In market research, there’s a technique used to pinpoint customers’ wants and needs. It’s called the voice of customer—or VOC. It’s an actionable data point that can let you learn what your customers specifically want, as well as pain points, preferences, trigger words, FUDs, and other details that can help you hone in on how you can exactly speak to them through your marketing.
An optimal way to hone in on VOC for your business would be to have an on-site survey containing 3-4 questions, a post-purchase survey that customers can optionally take to gauge their experience; active data-gathering on the top 10 or 15 complaints, questions, and comments from customer service; interviews with regular customers on their experiences and why they come back for repeat business; and just listening to the chatter.
6. Include Customer Reviews
Enabling and showing customer reviews is an often-made recommendation in ecommerce mainly because reviews instill trust and ultimately entice customers to buy a positively-reviewed product. Customer reviews are perhaps the most effective method of increasing conversions in ecommerce business, and it’s also the most common way to get feedback from customers.
When you have the option of leaving customer reviews enabled in your website, it invites users to leave their thoughts on a certain product. The website then becomes more trusted as a result of customer feedback being treated transparently.
Regularly adding fresh and unique content is also great for boosting your site’s SEO, improving your search rankings for the product being reviewed and increasing the clickthrough rate as a result of the site becoming more interesting.
7. Customer Testimonials
About 9 out of 10 customers read reviews and testimonials when deciding to purchase a product, trusting them as much as they would personal recommendations. Most would come to trust a business that has real customer testimonials since it indicates that the business has nothing to hide.
Customer testimonials aren’t just about increasing conversion rates, traffic, product insights, or so on through numbers. It’s mostly about interaction and the power of social proof, which is not easily reflected by mere numbers.
8. Fair and Comprehensive Return Policy
Few things say a business cares for its customers more than a good return policy. Ending up with products that may have defects or damage through delivery is sometimes unavoidable, so you have to give customers a way to not make them regret their purchase by giving them a chance to return that product and get either a replacement or a refund. You have to let people know your business is virtually risk-free.

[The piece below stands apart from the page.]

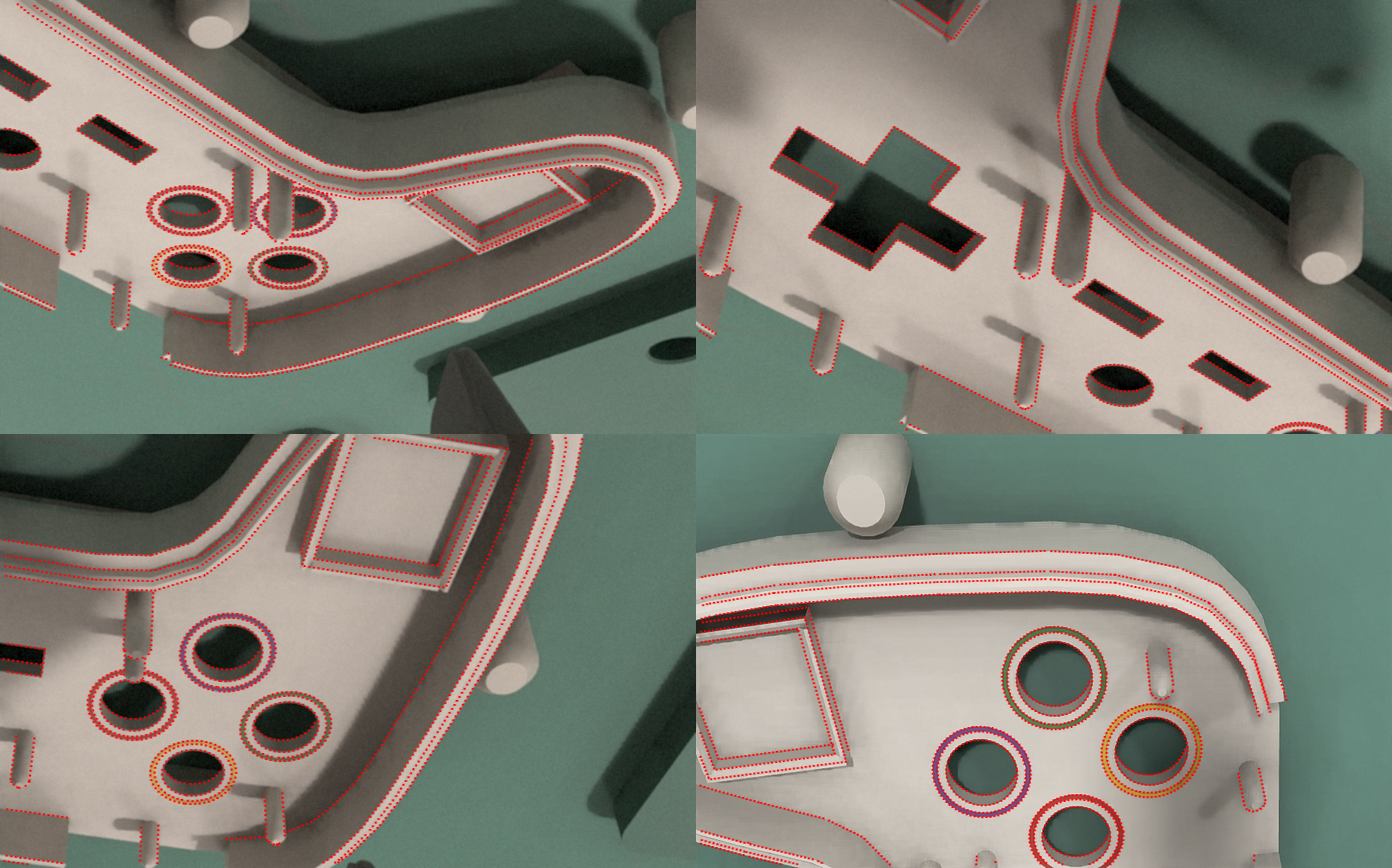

A good return policy is built around convenience. There has to be little to no obstacle between them and having their products returned for either a replacement or refund. You should give them an easy way to contact you regarding the return of a product, as well as ample time to decide and act on it.
Conclusion
As you can see, there are many ways to listen to your customers to know what they want. While you may be spoiled for choice with these various methods, do remember the simplest and still the most effective way to listen— is talking to them. You need to address them in your own voice to be able to connect with them as much as you possibly can.
A concerted effort to listen to customers will eventually be noticed, which can then lead to appreciation for earnest effort and more communication that can benefit your business. Making it easier for your customers to speak their mind should also go a long way to making your business as open as it can be to feedback.